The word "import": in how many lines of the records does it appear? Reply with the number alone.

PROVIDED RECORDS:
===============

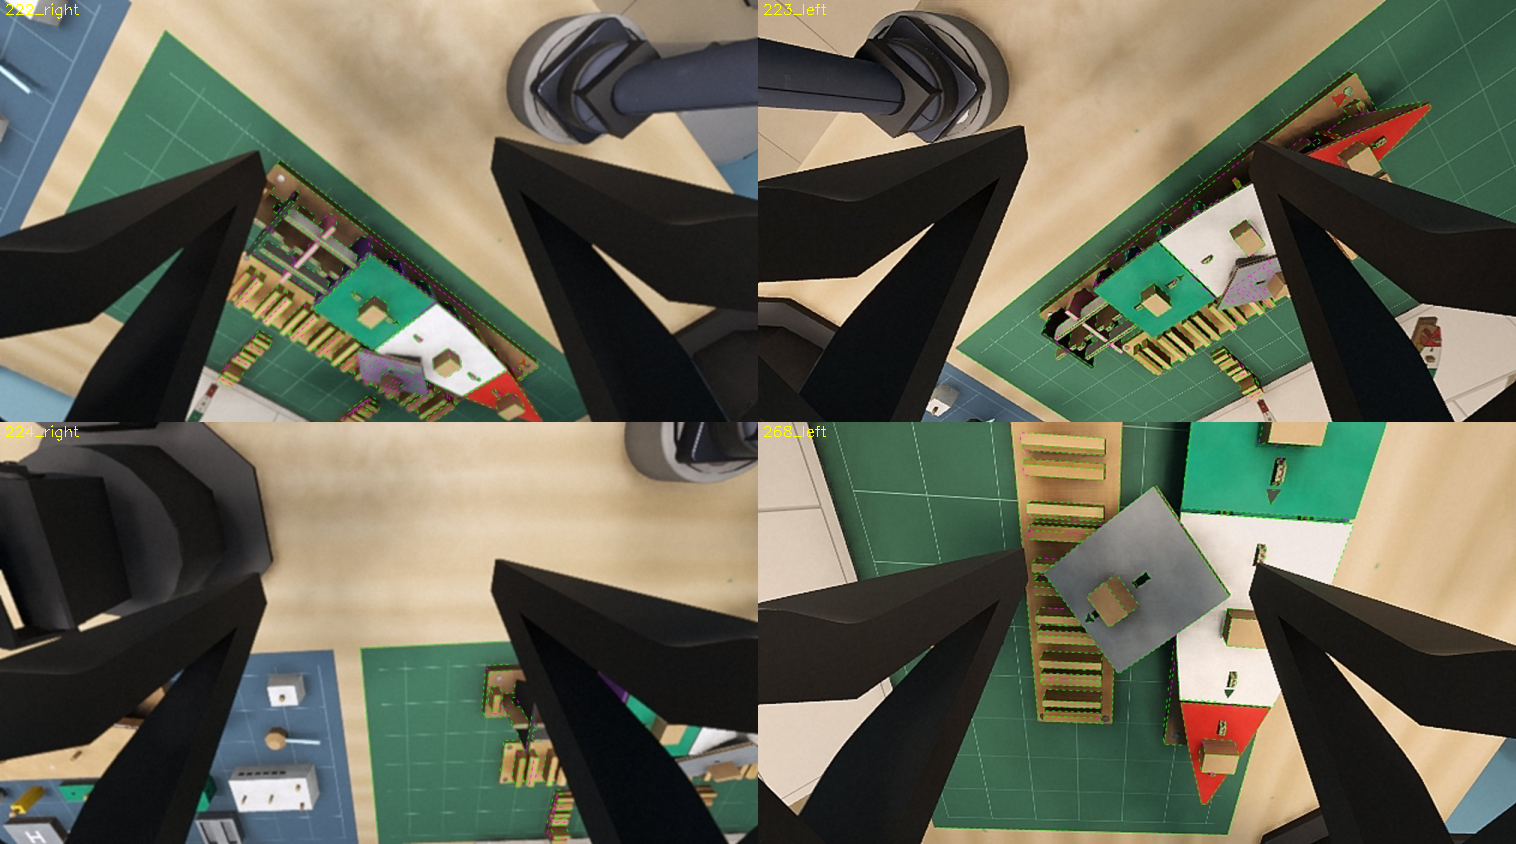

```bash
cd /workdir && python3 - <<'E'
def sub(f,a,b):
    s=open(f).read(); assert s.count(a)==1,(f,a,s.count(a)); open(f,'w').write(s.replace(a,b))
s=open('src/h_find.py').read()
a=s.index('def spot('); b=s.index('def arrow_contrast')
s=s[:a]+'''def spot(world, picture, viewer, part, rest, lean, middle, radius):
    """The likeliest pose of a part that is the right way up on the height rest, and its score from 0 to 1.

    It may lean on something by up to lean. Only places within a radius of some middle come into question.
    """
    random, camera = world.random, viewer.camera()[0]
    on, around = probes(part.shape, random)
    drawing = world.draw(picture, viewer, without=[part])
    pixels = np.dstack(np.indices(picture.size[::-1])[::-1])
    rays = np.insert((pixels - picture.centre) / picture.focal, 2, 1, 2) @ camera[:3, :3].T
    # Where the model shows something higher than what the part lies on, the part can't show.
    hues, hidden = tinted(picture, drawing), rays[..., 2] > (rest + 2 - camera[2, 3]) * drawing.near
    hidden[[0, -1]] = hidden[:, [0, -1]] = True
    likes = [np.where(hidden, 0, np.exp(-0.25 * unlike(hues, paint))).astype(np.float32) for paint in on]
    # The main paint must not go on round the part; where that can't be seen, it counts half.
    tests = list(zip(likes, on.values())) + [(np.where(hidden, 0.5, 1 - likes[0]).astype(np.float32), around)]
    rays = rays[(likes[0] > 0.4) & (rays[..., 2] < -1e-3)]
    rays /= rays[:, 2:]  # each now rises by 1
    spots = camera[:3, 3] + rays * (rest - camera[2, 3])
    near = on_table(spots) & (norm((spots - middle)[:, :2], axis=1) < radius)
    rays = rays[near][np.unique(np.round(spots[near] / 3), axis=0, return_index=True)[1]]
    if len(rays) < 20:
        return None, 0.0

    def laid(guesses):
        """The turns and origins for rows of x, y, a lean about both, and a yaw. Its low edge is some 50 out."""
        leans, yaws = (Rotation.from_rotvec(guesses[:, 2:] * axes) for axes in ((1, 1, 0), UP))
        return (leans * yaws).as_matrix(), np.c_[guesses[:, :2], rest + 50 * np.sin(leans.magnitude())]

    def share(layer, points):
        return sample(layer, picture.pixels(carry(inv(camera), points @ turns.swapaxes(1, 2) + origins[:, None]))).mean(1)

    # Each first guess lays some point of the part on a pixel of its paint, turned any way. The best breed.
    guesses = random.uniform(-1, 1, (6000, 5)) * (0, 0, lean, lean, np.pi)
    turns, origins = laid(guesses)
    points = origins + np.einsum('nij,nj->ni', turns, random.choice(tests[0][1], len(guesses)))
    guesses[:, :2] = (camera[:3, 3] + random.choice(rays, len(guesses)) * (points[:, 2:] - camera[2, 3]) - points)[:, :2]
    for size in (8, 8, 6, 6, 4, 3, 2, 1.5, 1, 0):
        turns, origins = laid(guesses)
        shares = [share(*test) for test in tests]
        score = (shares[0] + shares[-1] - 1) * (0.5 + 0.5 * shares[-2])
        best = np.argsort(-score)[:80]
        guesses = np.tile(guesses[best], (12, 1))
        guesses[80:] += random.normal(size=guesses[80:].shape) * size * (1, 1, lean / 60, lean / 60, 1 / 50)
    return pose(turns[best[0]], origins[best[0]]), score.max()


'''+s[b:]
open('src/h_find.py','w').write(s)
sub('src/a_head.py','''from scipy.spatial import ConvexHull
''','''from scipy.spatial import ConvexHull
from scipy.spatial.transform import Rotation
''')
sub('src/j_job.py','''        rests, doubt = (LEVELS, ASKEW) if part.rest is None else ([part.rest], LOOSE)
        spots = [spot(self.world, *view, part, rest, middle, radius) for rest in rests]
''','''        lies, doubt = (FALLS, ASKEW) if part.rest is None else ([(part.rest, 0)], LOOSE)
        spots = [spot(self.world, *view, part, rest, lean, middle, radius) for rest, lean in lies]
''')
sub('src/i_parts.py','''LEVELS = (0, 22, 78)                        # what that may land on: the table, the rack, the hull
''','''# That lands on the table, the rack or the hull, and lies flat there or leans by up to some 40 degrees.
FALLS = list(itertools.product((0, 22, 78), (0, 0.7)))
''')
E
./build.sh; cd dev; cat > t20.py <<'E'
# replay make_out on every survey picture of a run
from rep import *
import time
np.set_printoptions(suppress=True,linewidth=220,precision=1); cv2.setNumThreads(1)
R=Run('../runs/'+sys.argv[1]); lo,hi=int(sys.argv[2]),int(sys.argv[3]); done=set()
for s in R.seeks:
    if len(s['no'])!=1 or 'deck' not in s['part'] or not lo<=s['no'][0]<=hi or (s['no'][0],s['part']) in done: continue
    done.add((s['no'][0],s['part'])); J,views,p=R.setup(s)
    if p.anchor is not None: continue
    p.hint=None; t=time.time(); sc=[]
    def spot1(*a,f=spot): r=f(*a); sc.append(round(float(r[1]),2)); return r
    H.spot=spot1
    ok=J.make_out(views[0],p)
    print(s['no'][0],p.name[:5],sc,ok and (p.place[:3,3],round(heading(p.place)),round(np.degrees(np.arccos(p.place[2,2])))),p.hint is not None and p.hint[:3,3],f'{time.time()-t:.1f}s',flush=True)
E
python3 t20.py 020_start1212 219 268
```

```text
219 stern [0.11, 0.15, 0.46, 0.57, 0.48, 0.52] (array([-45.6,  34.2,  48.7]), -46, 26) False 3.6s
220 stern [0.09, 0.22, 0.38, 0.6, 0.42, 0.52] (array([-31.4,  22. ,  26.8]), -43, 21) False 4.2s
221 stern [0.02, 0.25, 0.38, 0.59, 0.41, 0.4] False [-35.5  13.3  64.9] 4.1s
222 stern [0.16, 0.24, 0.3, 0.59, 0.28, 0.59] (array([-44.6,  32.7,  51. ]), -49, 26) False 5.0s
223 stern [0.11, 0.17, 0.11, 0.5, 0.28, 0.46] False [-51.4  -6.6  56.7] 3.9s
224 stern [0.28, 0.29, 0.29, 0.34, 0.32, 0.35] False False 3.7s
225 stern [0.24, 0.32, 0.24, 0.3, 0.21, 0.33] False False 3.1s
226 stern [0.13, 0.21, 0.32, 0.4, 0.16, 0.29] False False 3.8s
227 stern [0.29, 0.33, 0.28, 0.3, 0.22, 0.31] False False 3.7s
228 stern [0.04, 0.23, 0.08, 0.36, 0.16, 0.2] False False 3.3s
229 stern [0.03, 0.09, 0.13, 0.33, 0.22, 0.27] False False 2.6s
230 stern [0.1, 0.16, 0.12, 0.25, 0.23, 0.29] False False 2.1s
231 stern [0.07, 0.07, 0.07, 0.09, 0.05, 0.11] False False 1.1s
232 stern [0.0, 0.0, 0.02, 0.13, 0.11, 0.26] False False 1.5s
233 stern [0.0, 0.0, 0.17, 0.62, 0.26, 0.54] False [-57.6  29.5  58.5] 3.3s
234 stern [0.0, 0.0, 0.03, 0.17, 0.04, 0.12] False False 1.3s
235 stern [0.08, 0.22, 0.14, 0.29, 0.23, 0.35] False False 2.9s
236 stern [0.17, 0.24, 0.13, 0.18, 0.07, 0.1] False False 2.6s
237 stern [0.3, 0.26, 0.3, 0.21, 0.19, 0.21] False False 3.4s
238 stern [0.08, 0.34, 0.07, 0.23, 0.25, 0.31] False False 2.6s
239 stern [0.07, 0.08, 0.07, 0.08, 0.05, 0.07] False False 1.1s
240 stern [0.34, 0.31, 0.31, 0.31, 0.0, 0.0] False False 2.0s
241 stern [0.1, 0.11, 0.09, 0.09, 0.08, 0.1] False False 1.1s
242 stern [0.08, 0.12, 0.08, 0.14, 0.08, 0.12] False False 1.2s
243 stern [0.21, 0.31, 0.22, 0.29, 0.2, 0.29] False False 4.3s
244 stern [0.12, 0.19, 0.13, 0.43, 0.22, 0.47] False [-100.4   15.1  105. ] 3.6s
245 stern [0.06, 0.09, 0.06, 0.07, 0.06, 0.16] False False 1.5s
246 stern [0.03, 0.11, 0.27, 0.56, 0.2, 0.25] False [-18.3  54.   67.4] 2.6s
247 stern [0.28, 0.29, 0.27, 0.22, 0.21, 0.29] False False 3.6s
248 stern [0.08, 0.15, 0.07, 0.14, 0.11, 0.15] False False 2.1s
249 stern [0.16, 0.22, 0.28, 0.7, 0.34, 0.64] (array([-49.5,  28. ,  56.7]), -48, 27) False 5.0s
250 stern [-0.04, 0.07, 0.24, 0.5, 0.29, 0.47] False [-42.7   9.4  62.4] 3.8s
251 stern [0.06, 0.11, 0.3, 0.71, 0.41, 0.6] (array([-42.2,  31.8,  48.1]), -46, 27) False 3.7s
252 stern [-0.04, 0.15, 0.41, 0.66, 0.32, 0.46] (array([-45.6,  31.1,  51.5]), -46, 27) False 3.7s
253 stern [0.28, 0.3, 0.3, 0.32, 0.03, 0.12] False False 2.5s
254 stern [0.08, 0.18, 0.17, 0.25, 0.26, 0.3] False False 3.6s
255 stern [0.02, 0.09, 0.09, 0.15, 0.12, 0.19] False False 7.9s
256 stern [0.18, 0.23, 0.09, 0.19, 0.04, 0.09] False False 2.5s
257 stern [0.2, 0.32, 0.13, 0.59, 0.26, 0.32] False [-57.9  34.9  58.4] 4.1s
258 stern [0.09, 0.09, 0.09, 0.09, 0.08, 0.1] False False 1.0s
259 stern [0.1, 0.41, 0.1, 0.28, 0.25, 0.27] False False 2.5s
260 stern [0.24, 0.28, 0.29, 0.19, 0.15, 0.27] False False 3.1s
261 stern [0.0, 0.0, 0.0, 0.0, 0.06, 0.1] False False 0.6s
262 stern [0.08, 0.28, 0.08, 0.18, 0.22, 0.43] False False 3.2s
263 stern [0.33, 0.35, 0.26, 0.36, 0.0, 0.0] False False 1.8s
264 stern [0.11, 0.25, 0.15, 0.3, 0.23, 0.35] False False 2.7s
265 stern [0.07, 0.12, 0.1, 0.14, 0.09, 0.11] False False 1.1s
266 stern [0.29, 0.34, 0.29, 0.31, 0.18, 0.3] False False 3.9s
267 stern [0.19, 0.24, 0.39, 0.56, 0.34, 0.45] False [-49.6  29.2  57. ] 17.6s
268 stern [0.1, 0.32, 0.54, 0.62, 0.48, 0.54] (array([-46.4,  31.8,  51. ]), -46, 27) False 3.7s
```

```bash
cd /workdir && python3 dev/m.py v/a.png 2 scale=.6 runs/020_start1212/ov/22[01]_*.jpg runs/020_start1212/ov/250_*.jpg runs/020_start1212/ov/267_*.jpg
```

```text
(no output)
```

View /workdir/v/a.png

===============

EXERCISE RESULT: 5